L'heure du feu pluie, nouvelles

(titre en hommage au poème d'Apollinaire du même nom)

-Océan de terre--


Anna.

Anna avait un regard droit.
Elle se mettait en plein milieu de la place, semblant convoquer des forces tournantes autour d'un axe.
C'était à Cracovie, en 1560. Elle regrettait d'être loin de la mer. Elle m'avait demandé d'y aller souvent, et de lui raconter. Comment elle était, si elle était forte, calme, comment on s'y plongeait et comment on s'en retirait. En quoi on se sentait semblable à elle et en quoi on s'en différenciait.
Et surtout (elle avait serré ma main comme si sa vie en dépendait), de lui en ramener un flacon, qu'elle garderait toujours.
La place ressemblait à un plateau de jeu. Le monde souriait.


Peuples de la nuit.

Les peuples de la nuit se déplaçaient sans bruit, sans laisser de traces. Leurs
yeux brillaient et les lieux qu'ils avaient traversés mettaient beaucoup plus longtemps à vieillir. C'étaient les humains qui les nommaient "le peuple de la nuit".
Mais leur pays était chatoyant, bordé de fils allongés qui traçaient une frontière
impossible à cartographier par les hommes, tant il aurait fallu de vies consécutives pour la mesurer.

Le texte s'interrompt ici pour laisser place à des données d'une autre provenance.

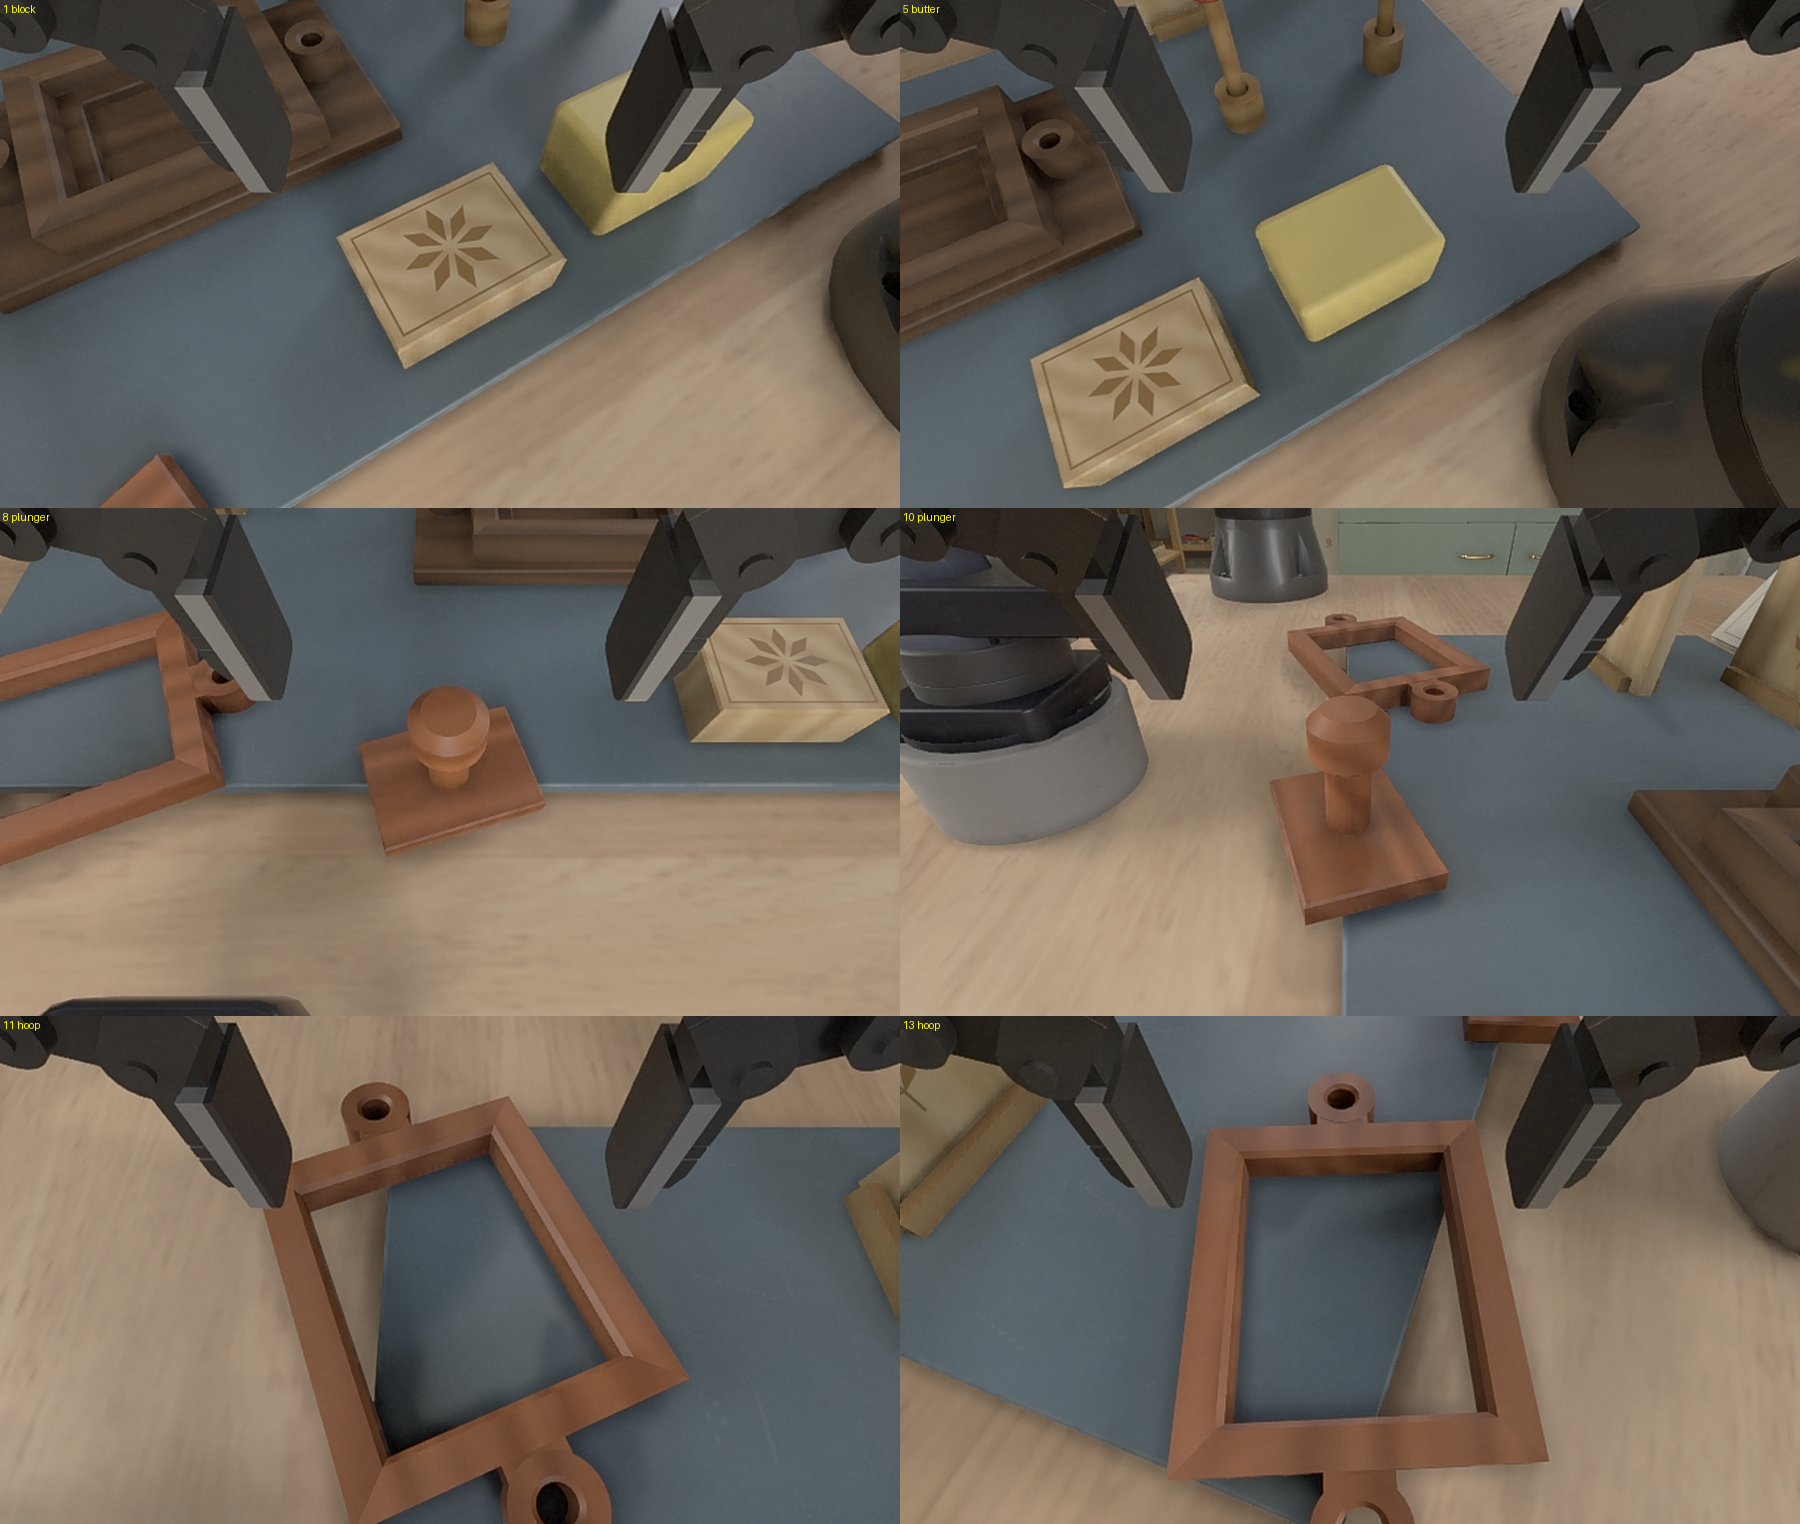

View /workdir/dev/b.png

À cause de cette forme, les humains appelaient notre pays "La Méduse". Ils se signaient lorsqu'ils nous sentaient jouer autour d'eux et nous les gratifiions d'un bruit menaçant pour ne pas vexer leur peur, essentielle à leur vie.
Nous pensions que sans leur peur, les hommes seraient tombés en morceaux et nous les aimions bien.


Aller et venir.

L'un d'entre nous avait donc été désigné par Anna pour aller voir la mer, et c'était moi.
La Pologne du XVIeme siècle avait cet avantage qu'on pouvait en partir sans qu'aucune question ne soit posée.
On aurait disparu dans une brume un peu plus épaisse que d'habitude et voilà tout.


Les ancres.

Nous avions tous des ancres.
Elles traversaient les siècles et les pays, s'accrochant à des anecdotes, des
ombres et des soleils transmis, des façons de s'emméler et de se distinguer.
Nous avions tous des ancres et elles étaient parfois la seule brillance dans
la nuit, le seul poulpe éclairé autour de notre cou.


Là où commence le monde.

Et j'étais donc arrivé au bord de la mer. Je ne m'en étais pas aperçu tout de suite. J'aurais pu tout aussi bien me trouver encore dans l'éclat des yeux d'Anna au centre de la place de Cracovie. Elle prenait à certaines heures de la nuit, des allures d'île noire et tremblante, bordée de montagnes colorées, comme s'il n'y avait jamais eu de ville autour.
Mais non, c'était bien l'océan et sa rumeur fossile, c'était bien le pays noir qui pouvait prendre toutes les formes. Verre, villes, corps, tout était né d'une décision des eaux.


Vastes vases.

À cet endroit, toutes les lignes noires du monde convergeaient et pourtant, il naissait au centre de cet écheveau d'ombres, une lumière qui pouvait tout remplir à son tour.
C'est alors que je sus avec certitude que nous étions des liquides, des liquides versés dans l'espace et le temps, et que nous mettions une éternité à remplir
une forme qui nous était invisible et que nous serions bien plus tard. Un jour où l'eau serait devenue un corps solide à son tour.

L'océan sur la place.

Je sus également qu'Anna l'apprit exactement en même temps que moi et qu'heureuse d'avoir compris un des secrets du monde, elle resta longtemps sur la place de Cracovie à fermer les yeux de plaisir.